At this time I was involved in a program of reconstruction for a community in an
area northeast of San Salvador, El Salvador. We organized a ‘special relationship’
between the City of Calgary, Alberta, Canada, and the Municipality of Cinquera
in the province of Cabañas, El Salvador. The municipality consisted of a group of
towns and villages that had been devastated during the years of war. We funded
several projects, including the construction of latrines, a workshop, and the
rebuilding of their school. Their school had been bombed.

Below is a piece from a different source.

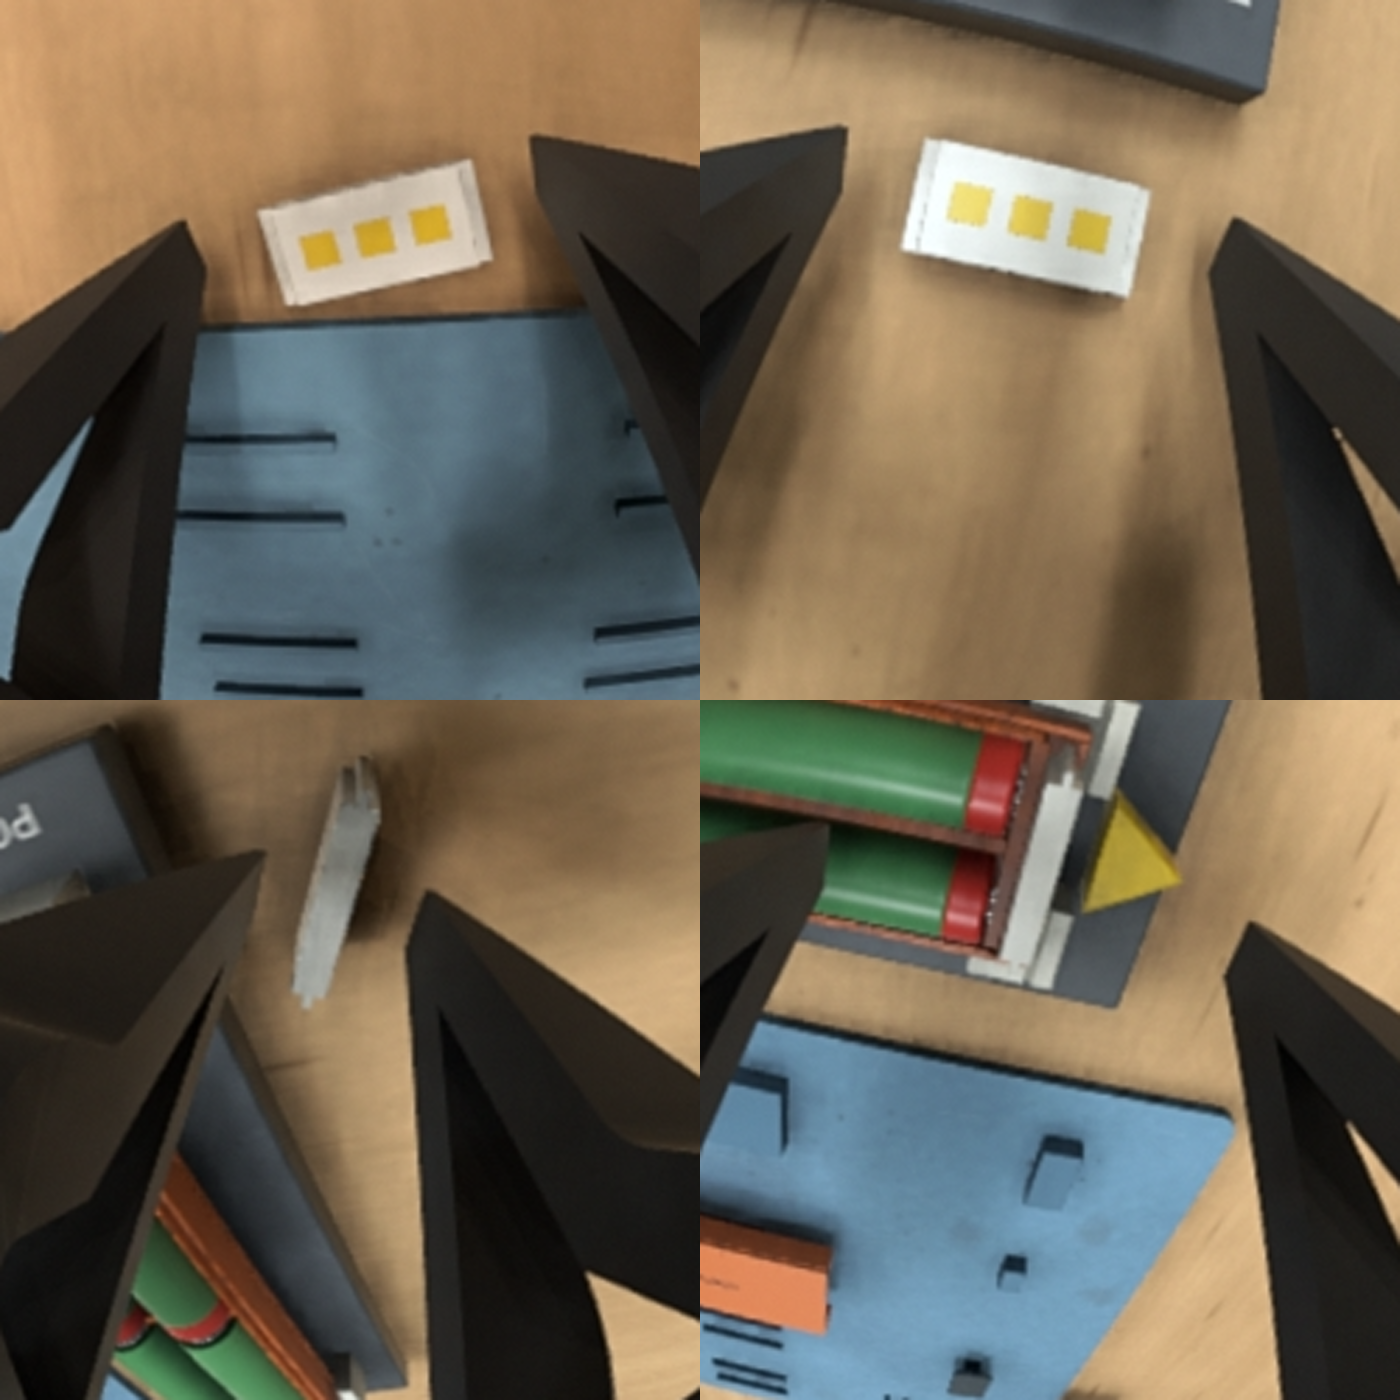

We also organized (and
drove) a caravan of four trucks loaded with educational and medical supplies for
the people there.
My art became an integral part of my work in Central America. An ARTBANK
review of the painting Cólera Diagonal, published in New York, February 1993,
states, “Marlie Burton-Roche thinks big and paints big, the scale of her abstract
paintings paralleling the larger social issues that she is very much concerned
with. Although Ms. Burton-Roche uses figurative imagery, bent by a decided
biomorphic vocabulary of the surrealistic tradition, her paintings read on first
encounter as abstract paintings that dwarf the viewer with amorphous forms and
sensually stained areas of color. The drama at first unfolds as a visual one, then
as figurative images are discerned, a narrative one becomes recognizable. The
narrative is a psychic one and the viewer is invited to construct personal meaning.
But Burton-Roche brings us back to universals, that fittingly enough, given the
competing abstract format, defy literal interpretation.”